You will have found it difficult to miss the budget on 18th March, when George Osborne set out his final budget before the General Election in less than six weeks’ time. You will have seen many a summary by now, but here are the most salient points:
Income Tax & Capital Gains Tax
-The personal allowance will rise to £10,600 on 6th April, then to £10,800 in 2016 and £11,000 in 2017.
-A spouse or civil partner who is not liable to pay Income Tax can pass 10% of their personal allowance (£1,060) to their spouse if they are a basic rate tax payer – saving £212 in Income Tax.
-The Chancellor proposed to scrap the annual tax return and to have in its place a digital tax system which will streamline our tax affairs – this will be implemented over the next Parliament.
-From 6th April 2016 basic rate tax payers will be able to receive £1,000 in savings income before tax is deducted. For higher rate tax payers this will be £500.
-The Capital Gains Tax allowance will be increased to £11,100 for individuals and £5,500 for trusts.

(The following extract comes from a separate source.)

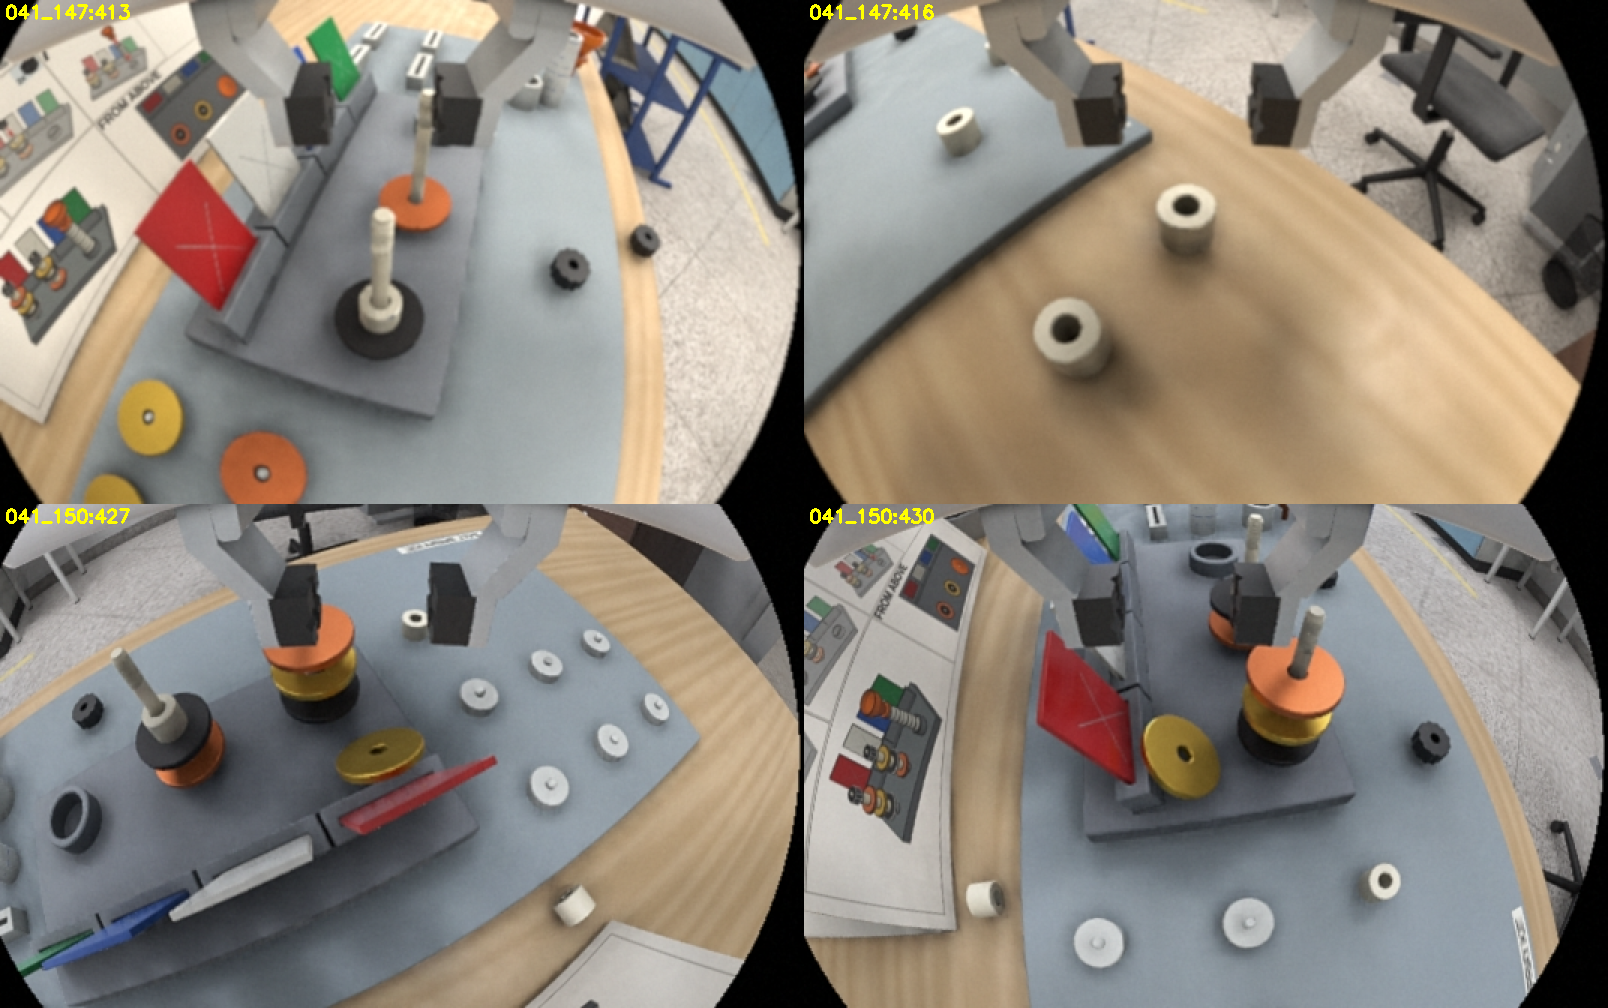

-The Inheritance Tax threshold has been frozen at £325,000 until 2017/2018.
-Deeds of Variation will be reviewed to ensure they do not encourage IHT avoidance.
-The amount you can save into a pension will be limited to £1million from 6th April 2016. It will then increase annually in line with the CPI from 6th April 2018.
-From April 2016 the government will remove the restrictions on buying and selling annuities, so that the 55% tax will not apply. Instead, an individual’s marginal rate of tax will be applied if selling on their annuity.
-Drawdown pensions will become Flexi-Access pensions, with no limit on the amount of income that can be drawn. Any income drawn will be taxed at the recipient’s highest marginal rate of income tax.
-The annual allowance will increase to £15,240 for the new tax year. For Junior ISAs it will be £4,080.
-Savers will now be able to withdraw and then replace money in their Cash ISAs without using or going over their annual allowance, providing the withdrawal and replacement are made within the same tax year.
-A new ‘Help to Buy’ ISA was announced to assist first-time buyers to save towards their first property purchase. For every £200 saved by an individual, the government will add £50. This will be by way of a bonus when a property is purchased and will be limited to £3,000 per person. New accounts will be available for 4 years, but once opened there is no limit on how long the account can be held. The bonus will be available on houses up to £450,000 in London and £250,000 outside London. They will be available from Autumn 2015.
-ISAs can be inherited by a spouse or civil partner on deaths occurring after 4th December 2014.
There were no great surprises or ‘rabbits pulled out of the bag’ by the Chancellor in the budget; it was relatively safe as far as budgets go. We can only wait to see how much of it will be implemented in April 2016, after the General Election.